I guess that a certain degree of gullibility by the electorate is needed, then. I am very sorry for the high hopes Uruguayan parents have, 54% of those surveyed said they expect learning to improve a lot because of Ceibal, 34% more expect it to improve some... (slide 38 of the official Ceibal report last year). That, when there is still extremely little curricular content available, 3 years already into it.

OTOH, Winter, providing laptops to the poorest places has a lot of emotional appeal, thus the images that are part of pretty much any NGO appeal involved in this kind of thing, including of course mine :-)


The OLPC does not make sense when parents can buy their own computers. Nor when there are ample teachers available.

I think there is a sweet spot for OLPC like initiatives. There must be just enough infrastructure to be able to distribute, power, and deploy the laptops.
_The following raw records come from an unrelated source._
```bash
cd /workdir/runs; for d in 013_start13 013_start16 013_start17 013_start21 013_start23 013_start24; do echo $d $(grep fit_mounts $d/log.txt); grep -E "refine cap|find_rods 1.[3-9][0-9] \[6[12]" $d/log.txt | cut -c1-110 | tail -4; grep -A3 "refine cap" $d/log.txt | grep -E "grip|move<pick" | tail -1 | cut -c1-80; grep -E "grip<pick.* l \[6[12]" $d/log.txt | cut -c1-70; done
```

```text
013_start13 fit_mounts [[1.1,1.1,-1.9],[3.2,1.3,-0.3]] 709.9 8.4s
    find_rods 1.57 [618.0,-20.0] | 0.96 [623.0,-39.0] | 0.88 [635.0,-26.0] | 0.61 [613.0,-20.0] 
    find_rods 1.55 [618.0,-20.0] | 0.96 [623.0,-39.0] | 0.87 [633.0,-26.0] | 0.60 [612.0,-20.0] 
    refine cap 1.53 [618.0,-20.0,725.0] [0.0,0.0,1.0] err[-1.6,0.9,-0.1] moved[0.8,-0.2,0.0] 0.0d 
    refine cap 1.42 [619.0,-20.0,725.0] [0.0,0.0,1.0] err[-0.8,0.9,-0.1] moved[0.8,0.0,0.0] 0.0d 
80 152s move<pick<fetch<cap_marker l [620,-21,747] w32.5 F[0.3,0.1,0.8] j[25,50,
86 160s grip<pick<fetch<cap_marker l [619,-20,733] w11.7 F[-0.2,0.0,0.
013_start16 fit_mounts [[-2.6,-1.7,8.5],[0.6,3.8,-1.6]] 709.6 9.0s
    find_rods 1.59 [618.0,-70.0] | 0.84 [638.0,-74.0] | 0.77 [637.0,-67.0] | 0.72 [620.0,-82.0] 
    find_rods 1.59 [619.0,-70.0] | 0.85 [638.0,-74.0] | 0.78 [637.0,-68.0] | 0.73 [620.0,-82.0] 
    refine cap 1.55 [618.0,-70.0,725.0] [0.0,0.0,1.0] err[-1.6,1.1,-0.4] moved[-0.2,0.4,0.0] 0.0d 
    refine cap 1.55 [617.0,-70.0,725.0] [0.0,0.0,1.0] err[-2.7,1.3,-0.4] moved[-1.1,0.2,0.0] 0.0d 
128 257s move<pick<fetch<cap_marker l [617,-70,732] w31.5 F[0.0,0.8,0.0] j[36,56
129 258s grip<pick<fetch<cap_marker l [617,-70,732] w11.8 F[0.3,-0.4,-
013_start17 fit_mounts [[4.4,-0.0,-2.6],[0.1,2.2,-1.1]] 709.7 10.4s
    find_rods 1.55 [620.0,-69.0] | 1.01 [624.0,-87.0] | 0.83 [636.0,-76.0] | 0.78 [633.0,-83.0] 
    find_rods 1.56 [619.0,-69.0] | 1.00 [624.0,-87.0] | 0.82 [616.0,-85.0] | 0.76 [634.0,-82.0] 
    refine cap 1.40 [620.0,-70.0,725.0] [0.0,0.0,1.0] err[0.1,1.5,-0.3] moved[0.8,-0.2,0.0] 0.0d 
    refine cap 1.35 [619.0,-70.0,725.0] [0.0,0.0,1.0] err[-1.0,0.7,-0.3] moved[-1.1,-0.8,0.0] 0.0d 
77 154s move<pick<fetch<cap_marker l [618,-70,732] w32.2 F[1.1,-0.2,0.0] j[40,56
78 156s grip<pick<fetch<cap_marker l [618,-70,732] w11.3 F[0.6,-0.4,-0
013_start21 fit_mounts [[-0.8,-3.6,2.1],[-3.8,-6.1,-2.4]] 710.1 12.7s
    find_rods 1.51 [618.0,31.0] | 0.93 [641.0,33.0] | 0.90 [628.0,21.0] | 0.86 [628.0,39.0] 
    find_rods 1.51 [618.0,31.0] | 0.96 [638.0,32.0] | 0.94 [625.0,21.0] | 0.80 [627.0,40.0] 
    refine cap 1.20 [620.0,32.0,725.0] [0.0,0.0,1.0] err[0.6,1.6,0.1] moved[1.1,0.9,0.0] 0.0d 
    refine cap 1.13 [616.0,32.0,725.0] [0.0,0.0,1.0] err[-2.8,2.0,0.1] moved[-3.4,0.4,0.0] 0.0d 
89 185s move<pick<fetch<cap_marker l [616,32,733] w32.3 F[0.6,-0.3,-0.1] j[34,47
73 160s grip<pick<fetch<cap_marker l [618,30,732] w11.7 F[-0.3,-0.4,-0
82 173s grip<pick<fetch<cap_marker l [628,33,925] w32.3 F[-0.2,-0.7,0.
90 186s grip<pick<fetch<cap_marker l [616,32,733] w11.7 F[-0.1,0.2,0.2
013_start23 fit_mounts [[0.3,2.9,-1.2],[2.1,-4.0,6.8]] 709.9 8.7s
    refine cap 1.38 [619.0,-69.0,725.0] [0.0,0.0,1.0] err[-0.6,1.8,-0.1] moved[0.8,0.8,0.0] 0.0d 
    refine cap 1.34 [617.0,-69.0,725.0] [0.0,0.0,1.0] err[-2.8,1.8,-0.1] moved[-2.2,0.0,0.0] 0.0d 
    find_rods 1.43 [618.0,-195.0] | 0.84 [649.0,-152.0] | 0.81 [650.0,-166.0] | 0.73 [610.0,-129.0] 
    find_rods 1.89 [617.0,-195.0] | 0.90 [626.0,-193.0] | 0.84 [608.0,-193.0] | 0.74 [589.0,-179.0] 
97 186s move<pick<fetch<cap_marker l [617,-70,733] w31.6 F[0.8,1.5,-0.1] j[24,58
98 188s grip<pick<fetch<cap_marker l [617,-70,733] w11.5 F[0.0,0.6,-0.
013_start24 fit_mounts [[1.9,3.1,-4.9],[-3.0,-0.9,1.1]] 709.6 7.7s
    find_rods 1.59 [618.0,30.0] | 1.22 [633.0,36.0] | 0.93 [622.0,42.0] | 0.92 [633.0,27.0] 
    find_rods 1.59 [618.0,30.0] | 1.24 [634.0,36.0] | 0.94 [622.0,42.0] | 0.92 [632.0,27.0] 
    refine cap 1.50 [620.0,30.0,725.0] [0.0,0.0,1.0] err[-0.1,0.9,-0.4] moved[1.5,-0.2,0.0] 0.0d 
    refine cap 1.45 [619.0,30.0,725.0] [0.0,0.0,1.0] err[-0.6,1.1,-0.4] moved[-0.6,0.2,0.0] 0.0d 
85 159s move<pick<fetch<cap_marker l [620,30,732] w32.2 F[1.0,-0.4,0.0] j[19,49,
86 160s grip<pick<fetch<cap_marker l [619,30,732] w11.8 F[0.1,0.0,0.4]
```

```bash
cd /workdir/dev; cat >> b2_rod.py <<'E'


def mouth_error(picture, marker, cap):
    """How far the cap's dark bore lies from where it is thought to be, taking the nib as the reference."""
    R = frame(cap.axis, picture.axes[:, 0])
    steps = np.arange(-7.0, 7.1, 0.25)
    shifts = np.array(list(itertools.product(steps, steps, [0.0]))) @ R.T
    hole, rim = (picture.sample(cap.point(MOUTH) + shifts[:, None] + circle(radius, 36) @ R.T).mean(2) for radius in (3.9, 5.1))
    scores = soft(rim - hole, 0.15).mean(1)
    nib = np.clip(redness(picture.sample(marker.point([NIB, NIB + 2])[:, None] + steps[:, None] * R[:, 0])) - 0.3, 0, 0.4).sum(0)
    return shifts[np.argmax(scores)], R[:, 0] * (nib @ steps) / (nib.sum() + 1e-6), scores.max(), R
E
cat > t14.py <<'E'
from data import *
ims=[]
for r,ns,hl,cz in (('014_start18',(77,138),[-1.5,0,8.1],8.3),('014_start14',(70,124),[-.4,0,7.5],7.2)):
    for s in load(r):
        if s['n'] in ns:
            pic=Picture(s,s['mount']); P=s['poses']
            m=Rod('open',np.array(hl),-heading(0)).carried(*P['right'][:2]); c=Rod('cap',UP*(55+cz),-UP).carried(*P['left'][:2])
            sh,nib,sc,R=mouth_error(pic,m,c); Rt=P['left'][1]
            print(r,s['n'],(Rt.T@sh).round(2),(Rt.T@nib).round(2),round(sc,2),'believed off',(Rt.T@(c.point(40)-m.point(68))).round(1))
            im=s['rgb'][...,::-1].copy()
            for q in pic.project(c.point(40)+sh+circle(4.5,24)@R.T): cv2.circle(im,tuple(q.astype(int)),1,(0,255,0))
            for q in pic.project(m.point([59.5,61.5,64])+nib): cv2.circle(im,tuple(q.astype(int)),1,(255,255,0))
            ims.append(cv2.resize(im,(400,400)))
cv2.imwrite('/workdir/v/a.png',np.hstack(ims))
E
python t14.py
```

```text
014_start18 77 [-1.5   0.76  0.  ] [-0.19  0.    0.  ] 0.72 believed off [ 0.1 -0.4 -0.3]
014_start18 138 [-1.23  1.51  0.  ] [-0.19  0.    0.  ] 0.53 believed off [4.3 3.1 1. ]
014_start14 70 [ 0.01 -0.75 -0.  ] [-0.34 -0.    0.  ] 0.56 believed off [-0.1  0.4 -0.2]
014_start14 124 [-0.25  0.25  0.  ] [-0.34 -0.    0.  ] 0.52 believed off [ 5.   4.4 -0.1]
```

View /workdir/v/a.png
At the same time, there should be a shortage of teachers and a general population unable to buy their own equipment. But parents must be convinced of the value of education.

LA fits the bill. I think some Asian countries do too. Although some might already be moving out of the poverty trap already (eg, Indonesia and Iran).

Negroponte must have some reason to appoint a Latin American to head up the distribution of OLPC.. In some ways he also believes that XO was made for Latin America. Though he claims that it was made for the poor. The fact that it took off in South America while generating interest sans action in the rest of the world suggests there are other drivers that determine the growth of OLPC distribution.

For instance, China has been very sceptical. No matter what Negroponte claims, people find it hard to believe that OLPC price equals cost. If that were the case, his team of distributors will not survive.

India has finally five states that have signed up. We get to hear that OLPC worldwide does not even want to offer guarantees of any kind to the governments when they give their money. In other words, OLPC wants the governments to change their ways of managing finance because it is a good thing to buy OLPC. That they may not be able to do. The reason for little movement for OLPC in India and neighboring countries is mostly logistical. If OLPC does what every other vendor does, and does not make profit, it will sell like a hot cake. That means running it like a non-profit business where other than not making profits, everything else runs like a business.

So what OLPC needs to do is hire people who are PAID in the first place. Then give them incentives. Then enable them with a marketing budget, advertisement in local environment. Then create an ecosystem where spares and repairs are visible to the buyers. Just to say its indestructible does not make sense to folks who have seen the world a little differently. Then understand the local procurement practices and respond to them. Have the basics of an organization in the first place.

Few in Asia, for example, believe Negroponte runs an organization that can deliver as they cannot find a balance sheet!

Its in accepting that while it may be possible to create a wonder product at MIT Media Lab, it takes the craft if not the art of a marketeer and a salesman that determines its success along with all the resources that it requires.